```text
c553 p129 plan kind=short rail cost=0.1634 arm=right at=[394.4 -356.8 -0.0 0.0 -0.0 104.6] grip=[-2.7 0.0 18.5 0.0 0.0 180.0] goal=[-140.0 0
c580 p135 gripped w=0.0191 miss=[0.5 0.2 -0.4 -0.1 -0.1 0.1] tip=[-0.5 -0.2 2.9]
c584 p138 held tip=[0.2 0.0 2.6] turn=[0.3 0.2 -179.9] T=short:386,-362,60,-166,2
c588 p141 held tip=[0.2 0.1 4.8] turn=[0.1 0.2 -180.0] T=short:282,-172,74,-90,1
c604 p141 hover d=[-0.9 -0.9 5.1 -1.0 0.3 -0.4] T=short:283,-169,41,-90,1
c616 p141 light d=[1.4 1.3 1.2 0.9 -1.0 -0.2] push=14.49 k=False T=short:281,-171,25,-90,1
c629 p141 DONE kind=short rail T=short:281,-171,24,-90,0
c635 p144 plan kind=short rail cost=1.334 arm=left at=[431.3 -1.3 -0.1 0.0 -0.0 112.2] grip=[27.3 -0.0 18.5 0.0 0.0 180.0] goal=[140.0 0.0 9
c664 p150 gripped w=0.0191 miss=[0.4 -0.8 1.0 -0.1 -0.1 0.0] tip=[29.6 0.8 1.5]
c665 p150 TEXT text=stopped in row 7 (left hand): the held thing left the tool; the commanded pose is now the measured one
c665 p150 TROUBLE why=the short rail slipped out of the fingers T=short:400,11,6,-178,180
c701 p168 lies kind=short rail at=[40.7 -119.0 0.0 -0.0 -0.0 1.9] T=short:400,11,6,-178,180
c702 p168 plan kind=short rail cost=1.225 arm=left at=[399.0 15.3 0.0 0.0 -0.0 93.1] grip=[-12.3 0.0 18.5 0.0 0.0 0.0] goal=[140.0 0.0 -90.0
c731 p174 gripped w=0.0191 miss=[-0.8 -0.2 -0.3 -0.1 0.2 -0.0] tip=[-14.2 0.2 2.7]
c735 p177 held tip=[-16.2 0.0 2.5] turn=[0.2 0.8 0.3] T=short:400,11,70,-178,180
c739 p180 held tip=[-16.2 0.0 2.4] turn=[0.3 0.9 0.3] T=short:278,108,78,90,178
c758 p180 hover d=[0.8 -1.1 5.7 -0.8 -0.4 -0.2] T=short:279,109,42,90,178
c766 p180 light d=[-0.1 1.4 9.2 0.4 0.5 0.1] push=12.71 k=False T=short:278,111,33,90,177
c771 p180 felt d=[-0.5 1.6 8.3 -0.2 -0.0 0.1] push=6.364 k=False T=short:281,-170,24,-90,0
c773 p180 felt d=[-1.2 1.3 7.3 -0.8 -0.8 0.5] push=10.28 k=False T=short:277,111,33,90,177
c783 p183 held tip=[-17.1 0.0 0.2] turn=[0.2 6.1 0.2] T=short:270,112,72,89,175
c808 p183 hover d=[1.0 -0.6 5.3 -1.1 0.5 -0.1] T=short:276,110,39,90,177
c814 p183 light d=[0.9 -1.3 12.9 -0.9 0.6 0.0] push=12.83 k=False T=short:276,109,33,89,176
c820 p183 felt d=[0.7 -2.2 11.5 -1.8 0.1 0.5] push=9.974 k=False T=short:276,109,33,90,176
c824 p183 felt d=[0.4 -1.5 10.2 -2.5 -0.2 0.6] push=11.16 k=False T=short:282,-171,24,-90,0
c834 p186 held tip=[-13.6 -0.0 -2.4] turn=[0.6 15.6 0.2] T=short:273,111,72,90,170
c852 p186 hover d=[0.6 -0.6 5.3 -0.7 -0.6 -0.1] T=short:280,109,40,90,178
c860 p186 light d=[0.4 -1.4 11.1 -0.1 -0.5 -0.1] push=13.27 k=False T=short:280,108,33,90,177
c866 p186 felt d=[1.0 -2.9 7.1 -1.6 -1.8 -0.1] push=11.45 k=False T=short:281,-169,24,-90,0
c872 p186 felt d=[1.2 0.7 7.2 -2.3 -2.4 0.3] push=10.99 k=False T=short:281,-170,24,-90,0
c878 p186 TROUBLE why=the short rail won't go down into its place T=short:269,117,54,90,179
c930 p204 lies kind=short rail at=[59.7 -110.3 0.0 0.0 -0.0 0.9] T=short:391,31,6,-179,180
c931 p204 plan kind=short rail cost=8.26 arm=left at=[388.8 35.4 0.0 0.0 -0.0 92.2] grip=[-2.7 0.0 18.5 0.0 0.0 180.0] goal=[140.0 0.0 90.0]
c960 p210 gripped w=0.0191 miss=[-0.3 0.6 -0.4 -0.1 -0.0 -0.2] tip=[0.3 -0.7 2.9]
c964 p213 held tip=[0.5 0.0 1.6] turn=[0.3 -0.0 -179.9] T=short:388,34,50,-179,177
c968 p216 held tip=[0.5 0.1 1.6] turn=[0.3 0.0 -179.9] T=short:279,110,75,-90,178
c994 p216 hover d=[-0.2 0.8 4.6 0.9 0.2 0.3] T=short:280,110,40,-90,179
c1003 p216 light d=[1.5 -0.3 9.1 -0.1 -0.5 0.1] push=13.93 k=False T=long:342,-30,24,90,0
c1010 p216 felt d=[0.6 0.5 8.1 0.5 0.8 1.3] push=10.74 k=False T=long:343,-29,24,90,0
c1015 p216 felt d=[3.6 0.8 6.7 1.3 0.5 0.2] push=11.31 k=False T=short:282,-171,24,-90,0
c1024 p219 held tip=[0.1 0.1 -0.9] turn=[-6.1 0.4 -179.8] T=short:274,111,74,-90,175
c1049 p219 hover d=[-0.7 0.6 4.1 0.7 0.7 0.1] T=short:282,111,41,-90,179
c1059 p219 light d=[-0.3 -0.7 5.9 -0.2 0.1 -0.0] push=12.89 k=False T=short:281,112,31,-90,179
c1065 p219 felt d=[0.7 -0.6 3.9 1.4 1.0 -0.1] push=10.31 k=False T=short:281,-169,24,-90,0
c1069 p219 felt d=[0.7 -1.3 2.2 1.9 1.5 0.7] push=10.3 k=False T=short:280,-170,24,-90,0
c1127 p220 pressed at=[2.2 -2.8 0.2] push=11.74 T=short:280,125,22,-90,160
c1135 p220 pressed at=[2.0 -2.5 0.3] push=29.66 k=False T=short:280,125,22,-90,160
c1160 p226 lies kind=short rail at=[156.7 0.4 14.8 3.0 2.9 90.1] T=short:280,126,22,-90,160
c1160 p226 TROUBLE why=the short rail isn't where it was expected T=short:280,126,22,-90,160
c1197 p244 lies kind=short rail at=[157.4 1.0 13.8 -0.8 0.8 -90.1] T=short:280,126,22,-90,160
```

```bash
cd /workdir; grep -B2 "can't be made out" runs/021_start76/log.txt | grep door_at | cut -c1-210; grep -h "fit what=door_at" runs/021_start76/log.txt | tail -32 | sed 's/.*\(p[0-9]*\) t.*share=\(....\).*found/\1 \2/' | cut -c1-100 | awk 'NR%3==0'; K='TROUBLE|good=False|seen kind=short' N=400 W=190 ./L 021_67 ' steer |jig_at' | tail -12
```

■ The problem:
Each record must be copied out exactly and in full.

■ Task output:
```text
c553 p129 plan kind=short rail cost=0.1634 arm=right at=[394.4 -356.8 -0.0 0.0 -0.0 104.6] grip=[-2.7 0.0 18.5 0.0 0.0 180.0] goal=[-140.0 0
c580 p135 gripped w=0.0191 miss=[0.5 0.2 -0.4 -0.1 -0.1 0.1] tip=[-0.5 -0.2 2.9]
c584 p138 held tip=[0.2 0.0 2.6] turn=[0.3 0.2 -179.9] T=short:386,-362,60,-166,2
c588 p141 held tip=[0.2 0.1 4.8] turn=[0.1 0.2 -180.0] T=short:282,-172,74,-90,1
c604 p141 hover d=[-0.9 -0.9 5.1 -1.0 0.3 -0.4] T=short:283,-169,41,-90,1
c616 p141 light d=[1.4 1.3 1.2 0.9 -1.0 -0.2] push=14.49 k=False T=short:281,-171,25,-90,1
c629 p141 DONE kind=short rail T=short:281,-171,24,-90,0
c635 p144 plan kind=short rail cost=1.334 arm=left at=[431.3 -1.3 -0.1 0.0 -0.0 112.2] grip=[27.3 -0.0 18.5 0.0 0.0 180.0] goal=[140.0 0.0 9
c664 p150 gripped w=0.0191 miss=[0.4 -0.8 1.0 -0.1 -0.1 0.0] tip=[29.6 0.8 1.5]
c665 p150 TEXT text=stopped in row 7 (left hand): the held thing left the tool; the commanded pose is now the measured one
c665 p150 TROUBLE why=the short rail slipped out of the fingers T=short:400,11,6,-178,180
c701 p168 lies kind=short rail at=[40.7 -119.0 0.0 -0.0 -0.0 1.9] T=short:400,11,6,-178,180
c702 p168 plan kind=short rail cost=1.225 arm=left at=[399.0 15.3 0.0 0.0 -0.0 93.1] grip=[-12.3 0.0 18.5 0.0 0.0 0.0] goal=[140.0 0.0 -90.0
c731 p174 gripped w=0.0191 miss=[-0.8 -0.2 -0.3 -0.1 0.2 -0.0] tip=[-14.2 0.2 2.7]
c735 p177 held tip=[-16.2 0.0 2.5] turn=[0.2 0.8 0.3] T=short:400,11,70,-178,180
c739 p180 held tip=[-16.2 0.0 2.4] turn=[0.3 0.9 0.3] T=short:278,108,78,90,178
c758 p180 hover d=[0.8 -1.1 5.7 -0.8 -0.4 -0.2] T=short:279,109,42,90,178
c766 p180 light d=[-0.1 1.4 9.2 0.4 0.5 0.1] push=12.71 k=False T=short:278,111,33,90,177
c771 p180 felt d=[-0.5 1.6 8.3 -0.2 -0.0 0.1] push=6.364 k=False T=short:281,-170,24,-90,0
c773 p180 felt d=[-1.2 1.3 7.3 -0.8 -0.8 0.5] push=10.28 k=False T=short:277,111,33,90,177
c783 p183 held tip=[-17.1 0.0 0.2] turn=[0.2 6.1 0.2] T=short:270,112,72,89,175
c808 p183 hover d=[1.0 -0.6 5.3 -1.1 0.5 -0.1] T=short:276,110,39,90,177
c814 p183 light d=[0.9 -1.3 12.9 -0.9 0.6 0.0] push=12.83 k=False T=short:276,109,33,89,176
c820 p183 felt d=[0.7 -2.2 11.5 -1.8 0.1 0.5] push=9.974 k=False T=short:276,109,33,90,176
c824 p183 felt d=[0.4 -1.5 10.2 -2.5 -0.2 0.6] push=11.16 k=False T=short:282,-171,24,-90,0
c834 p186 held tip=[-13.6 -0.0 -2.4] turn=[0.6 15.6 0.2] T=short:273,111,72,90,170
c852 p186 hover d=[0.6 -0.6 5.3 -0.7 -0.6 -0.1] T=short:280,109,40,90,178
c860 p186 light d=[0.4 -1.4 11.1 -0.1 -0.5 -0.1] push=13.27 k=False T=short:280,108,33,90,177
c866 p186 felt d=[1.0 -2.9 7.1 -1.6 -1.8 -0.1] push=11.45 k=False T=short:281,-169,24,-90,0
c872 p186 felt d=[1.2 0.7 7.2 -2.3 -2.4 0.3] push=10.99 k=False T=short:281,-170,24,-90,0
c878 p186 TROUBLE why=the short rail won't go down into its place T=short:269,117,54,90,179
c930 p204 lies kind=short rail at=[59.7 -110.3 0.0 0.0 -0.0 0.9] T=short:391,31,6,-179,180
c931 p204 plan kind=short rail cost=8.26 arm=left at=[388.8 35.4 0.0 0.0 -0.0 92.2] grip=[-2.7 0.0 18.5 0.0 0.0 180.0] goal=[140.0 0.0 90.0]
c960 p210 gripped w=0.0191 miss=[-0.3 0.6 -0.4 -0.1 -0.0 -0.2] tip=[0.3 -0.7 2.9]
c964 p213 held tip=[0.5 0.0 1.6] turn=[0.3 -0.0 -179.9] T=short:388,34,50,-179,177
c968 p216 held tip=[0.5 0.1 1.6] turn=[0.3 0.0 -179.9] T=short:279,110,75,-90,178
c994 p216 hover d=[-0.2 0.8 4.6 0.9 0.2 0.3] T=short:280,110,40,-90,179
c1003 p216 light d=[1.5 -0.3 9.1 -0.1 -0.5 0.1] push=13.93 k=False T=long:342,-30,24,90,0
c1010 p216 felt d=[0.6 0.5 8.1 0.5 0.8 1.3] push=10.74 k=False T=long:343,-29,24,90,0
c1015 p216 felt d=[3.6 0.8 6.7 1.3 0.5 0.2] push=11.31 k=False T=short:282,-171,24,-90,0
c1024 p219 held tip=[0.1 0.1 -0.9] turn=[-6.1 0.4 -179.8] T=short:274,111,74,-90,175
c1049 p219 hover d=[-0.7 0.6 4.1 0.7 0.7 0.1] T=short:282,111,41,-90,179
c1059 p219 light d=[-0.3 -0.7 5.9 -0.2 0.1 -0.0] push=12.89 k=False T=short:281,112,31,-90,179
c1065 p219 felt d=[0.7 -0.6 3.9 1.4 1.0 -0.1] push=10.31 k=False T=short:281,-169,24,-90,0
c1069 p219 felt d=[0.7 -1.3 2.2 1.9 1.5 0.7] push=10.3 k=False T=short:280,-170,24,-90,0
c1127 p220 pressed at=[2.2 -2.8 0.2] push=11.74 T=short:280,125,22,-90,160
c1135 p220 pressed at=[2.0 -2.5 0.3] push=29.66 k=False T=short:280,125,22,-90,160
c1160 p226 lies kind=short rail at=[156.7 0.4 14.8 3.0 2.9 90.1] T=short:280,126,22,-90,160
c1160 p226 TROUBLE why=the short rail isn't where it was expected T=short:280,126,22,-90,160
c1197 p244 lies kind=short rail at=[157.4 1.0 13.8 -0.8 0.8 -90.1] T=short:280,126,22,-90,160
```

```bash
cd /workdir; grep -B2 "can't be made out" runs/021_start76/log.txt | grep door_at | cut -c1-210; grep -h "fit what=door_at" runs/021_start76/log.txt | tail -32 | sed 's/.*\(p[0-9]*\) t.*share=\(....\).*found/\1 \2/' | cut -c1-100 | awk 'NR%3==0'; K='TROUBLE|good=False|seen kind=short' N=400 W=190 ./L 021_67 ' steer |jig_at' | tail -12
```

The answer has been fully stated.